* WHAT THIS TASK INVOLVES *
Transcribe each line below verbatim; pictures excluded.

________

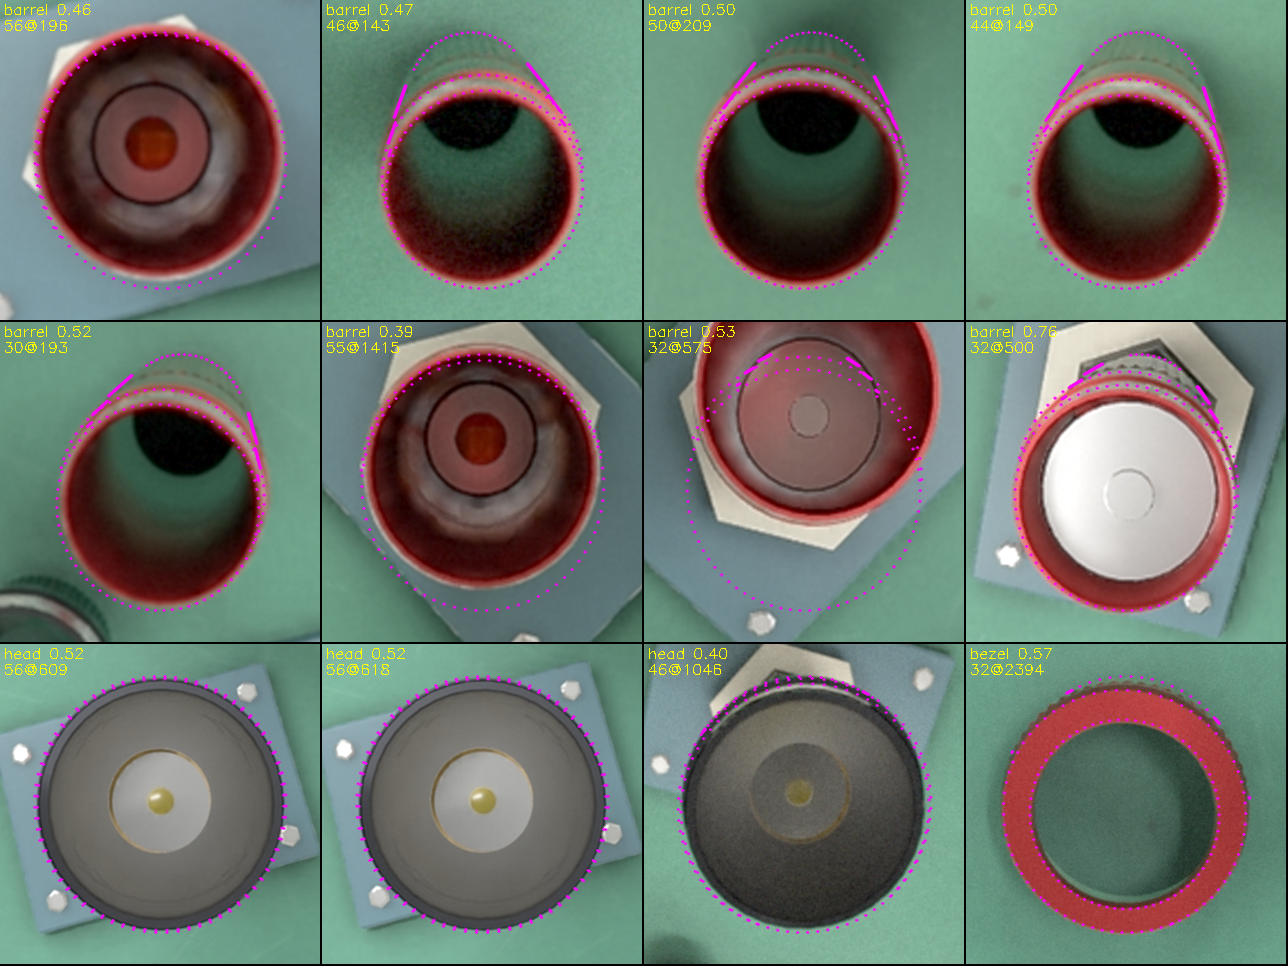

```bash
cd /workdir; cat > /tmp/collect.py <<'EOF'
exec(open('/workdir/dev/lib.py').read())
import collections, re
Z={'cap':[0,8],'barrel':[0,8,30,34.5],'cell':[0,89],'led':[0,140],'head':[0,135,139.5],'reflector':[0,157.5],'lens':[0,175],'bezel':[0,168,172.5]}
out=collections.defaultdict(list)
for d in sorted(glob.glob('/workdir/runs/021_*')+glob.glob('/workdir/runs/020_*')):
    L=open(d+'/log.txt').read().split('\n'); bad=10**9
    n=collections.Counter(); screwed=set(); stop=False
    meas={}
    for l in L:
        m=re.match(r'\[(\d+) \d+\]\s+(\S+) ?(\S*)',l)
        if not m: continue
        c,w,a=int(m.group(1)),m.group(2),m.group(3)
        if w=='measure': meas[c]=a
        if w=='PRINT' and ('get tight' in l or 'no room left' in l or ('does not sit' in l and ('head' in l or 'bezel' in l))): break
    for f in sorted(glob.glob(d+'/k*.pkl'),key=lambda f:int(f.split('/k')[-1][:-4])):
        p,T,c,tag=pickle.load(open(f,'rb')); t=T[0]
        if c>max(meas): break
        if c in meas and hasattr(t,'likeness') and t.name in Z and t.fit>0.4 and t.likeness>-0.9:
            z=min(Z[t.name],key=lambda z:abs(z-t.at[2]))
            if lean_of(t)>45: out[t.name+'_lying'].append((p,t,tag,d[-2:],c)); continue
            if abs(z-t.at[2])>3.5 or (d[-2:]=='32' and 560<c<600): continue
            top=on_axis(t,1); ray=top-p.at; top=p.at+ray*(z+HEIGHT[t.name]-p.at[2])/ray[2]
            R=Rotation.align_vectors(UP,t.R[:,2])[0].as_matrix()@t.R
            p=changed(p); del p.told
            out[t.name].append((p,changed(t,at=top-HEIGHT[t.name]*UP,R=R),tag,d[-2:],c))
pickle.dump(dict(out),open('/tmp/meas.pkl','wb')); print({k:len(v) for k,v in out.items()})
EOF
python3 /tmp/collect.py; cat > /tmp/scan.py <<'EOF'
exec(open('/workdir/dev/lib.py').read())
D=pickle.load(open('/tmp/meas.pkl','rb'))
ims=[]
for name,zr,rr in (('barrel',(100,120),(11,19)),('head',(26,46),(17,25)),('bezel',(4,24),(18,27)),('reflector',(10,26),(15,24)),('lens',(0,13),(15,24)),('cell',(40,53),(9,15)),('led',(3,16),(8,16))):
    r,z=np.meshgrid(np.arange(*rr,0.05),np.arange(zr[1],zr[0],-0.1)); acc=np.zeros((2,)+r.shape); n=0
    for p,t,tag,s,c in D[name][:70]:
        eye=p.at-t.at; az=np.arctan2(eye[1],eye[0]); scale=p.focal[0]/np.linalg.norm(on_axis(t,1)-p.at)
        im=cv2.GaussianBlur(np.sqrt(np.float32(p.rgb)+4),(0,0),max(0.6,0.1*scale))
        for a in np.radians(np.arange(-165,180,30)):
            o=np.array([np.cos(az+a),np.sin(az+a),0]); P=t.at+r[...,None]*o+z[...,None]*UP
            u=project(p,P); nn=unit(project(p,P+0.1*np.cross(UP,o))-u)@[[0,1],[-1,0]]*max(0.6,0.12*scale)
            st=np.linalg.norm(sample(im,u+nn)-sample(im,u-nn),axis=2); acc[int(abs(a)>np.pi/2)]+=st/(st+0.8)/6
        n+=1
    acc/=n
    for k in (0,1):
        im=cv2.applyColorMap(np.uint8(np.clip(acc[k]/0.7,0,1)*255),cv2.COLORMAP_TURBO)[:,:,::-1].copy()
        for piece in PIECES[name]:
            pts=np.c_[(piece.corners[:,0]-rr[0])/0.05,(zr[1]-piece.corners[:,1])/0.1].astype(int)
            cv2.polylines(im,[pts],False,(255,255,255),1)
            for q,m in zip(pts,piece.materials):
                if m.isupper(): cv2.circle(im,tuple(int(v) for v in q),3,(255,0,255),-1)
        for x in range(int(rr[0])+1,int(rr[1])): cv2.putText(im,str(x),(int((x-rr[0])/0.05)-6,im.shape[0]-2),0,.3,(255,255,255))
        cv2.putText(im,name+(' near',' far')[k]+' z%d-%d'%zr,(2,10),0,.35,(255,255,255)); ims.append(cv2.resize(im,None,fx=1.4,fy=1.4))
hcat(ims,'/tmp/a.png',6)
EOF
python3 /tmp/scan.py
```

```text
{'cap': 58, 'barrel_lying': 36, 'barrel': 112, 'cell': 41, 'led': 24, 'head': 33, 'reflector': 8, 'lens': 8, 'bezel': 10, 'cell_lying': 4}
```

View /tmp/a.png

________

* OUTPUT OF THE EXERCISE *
```bash
cd /workdir; cat > /tmp/collect.py <<'EOF'
exec(open('/workdir/dev/lib.py').read())
import collections, re
Z={'cap':[0,8],'barrel':[0,8,30,34.5],'cell':[0,89],'led':[0,140],'head':[0,135,139.5],'reflector':[0,157.5],'lens':[0,175],'bezel':[0,168,172.5]}
out=collections.defaultdict(list)
for d in sorted(glob.glob('/workdir/runs/021_*')+glob.glob('/workdir/runs/020_*')):
    L=open(d+'/log.txt').read().split('\n'); bad=10**9
    n=collections.Counter(); screwed=set(); stop=False
    meas={}
    for l in L:
        m=re.match(r'\[(\d+) \d+\]\s+(\S+) ?(\S*)',l)
        if not m: continue
        c,w,a=int(m.group(1)),m.group(2),m.group(3)
        if w=='measure': meas[c]=a
        if w=='PRINT' and ('get tight' in l or 'no room left' in l or ('does not sit' in l and ('head' in l or 'bezel' in l))): break
    for f in sorted(glob.glob(d+'/k*.pkl'),key=lambda f:int(f.split('/k')[-1][:-4])):
        p,T,c,tag=pickle.load(open(f,'rb')); t=T[0]
        if c>max(meas): break
        if c in meas and hasattr(t,'likeness') and t.name in Z and t.fit>0.4 and t.likeness>-0.9:
            z=min(Z[t.name],key=lambda z:abs(z-t.at[2]))
            if lean_of(t)>45: out[t.name+'_lying'].append((p,t,tag,d[-2:],c)); continue
            if abs(z-t.at[2])>3.5 or (d[-2:]=='32' and 560<c<600): continue
            top=on_axis(t,1); ray=top-p.at; top=p.at+ray*(z+HEIGHT[t.name]-p.at[2])/ray[2]
            R=Rotation.align_vectors(UP,t.R[:,2])[0].as_matrix()@t.R
            p=changed(p); del p.told
            out[t.name].append((p,changed(t,at=top-HEIGHT[t.name]*UP,R=R),tag,d[-2:],c))
pickle.dump(dict(out),open('/tmp/meas.pkl','wb')); print({k:len(v) for k,v in out.items()})
EOF
python3 /tmp/collect.py; cat > /tmp/scan.py <<'EOF'
exec(open('/workdir/dev/lib.py').read())
D=pickle.load(open('/tmp/meas.pkl','rb'))
ims=[]
for name,zr,rr in (('barrel',(100,120),(11,19)),('head',(26,46),(17,25)),('bezel',(4,24),(18,27)),('reflector',(10,26),(15,24)),('lens',(0,13),(15,24)),('cell',(40,53),(9,15)),('led',(3,16),(8,16))):
    r,z=np.meshgrid(np.arange(*rr,0.05),np.arange(zr[1],zr[0],-0.1)); acc=np.zeros((2,)+r.shape); n=0
    for p,t,tag,s,c in D[name][:70]:
        eye=p.at-t.at; az=np.arctan2(eye[1],eye[0]); scale=p.focal[0]/np.linalg.norm(on_axis(t,1)-p.at)
        im=cv2.GaussianBlur(np.sqrt(np.float32(p.rgb)+4),(0,0),max(0.6,0.1*scale))
        for a in np.radians(np.arange(-165,180,30)):
            o=np.array([np.cos(az+a),np.sin(az+a),0]); P=t.at+r[...,None]*o+z[...,None]*UP
            u=project(p,P); nn=unit(project(p,P+0.1*np.cross(UP,o))-u)@[[0,1],[-1,0]]*max(0.6,0.12*scale)
            st=np.linalg.norm(sample(im,u+nn)-sample(im,u-nn),axis=2); acc[int(abs(a)>np.pi/2)]+=st/(st+0.8)/6
        n+=1
    acc/=n
    for k in (0,1):
        im=cv2.applyColorMap(np.uint8(np.clip(acc[k]/0.7,0,1)*255),cv2.COLORMAP_TURBO)[:,:,::-1].copy()
        for piece in PIECES[name]:
            pts=np.c_[(piece.corners[:,0]-rr[0])/0.05,(zr[1]-piece.corners[:,1])/0.1].astype(int)
            cv2.polylines(im,[pts],False,(255,255,255),1)
            for q,m in zip(pts,piece.materials):
                if m.isupper(): cv2.circle(im,tuple(int(v) for v in q),3,(255,0,255),-1)
        for x in range(int(rr[0])+1,int(rr[1])): cv2.putText(im,str(x),(int((x-rr[0])/0.05)-6,im.shape[0]-2),0,.3,(255,255,255))
        cv2.putText(im,name+(' near',' far')[k]+' z%d-%d'%zr,(2,10),0,.35,(255,255,255)); ims.append(cv2.resize(im,None,fx=1.4,fy=1.4))
hcat(ims,'/tmp/a.png',6)
EOF
python3 /tmp/scan.py
```

```text
{'cap': 58, 'barrel_lying': 36, 'barrel': 112, 'cell': 41, 'led': 24, 'head': 33, 'reflector': 8, 'lens': 8, 'bezel': 10, 'cell_lying': 4}
```

View /tmp/a.png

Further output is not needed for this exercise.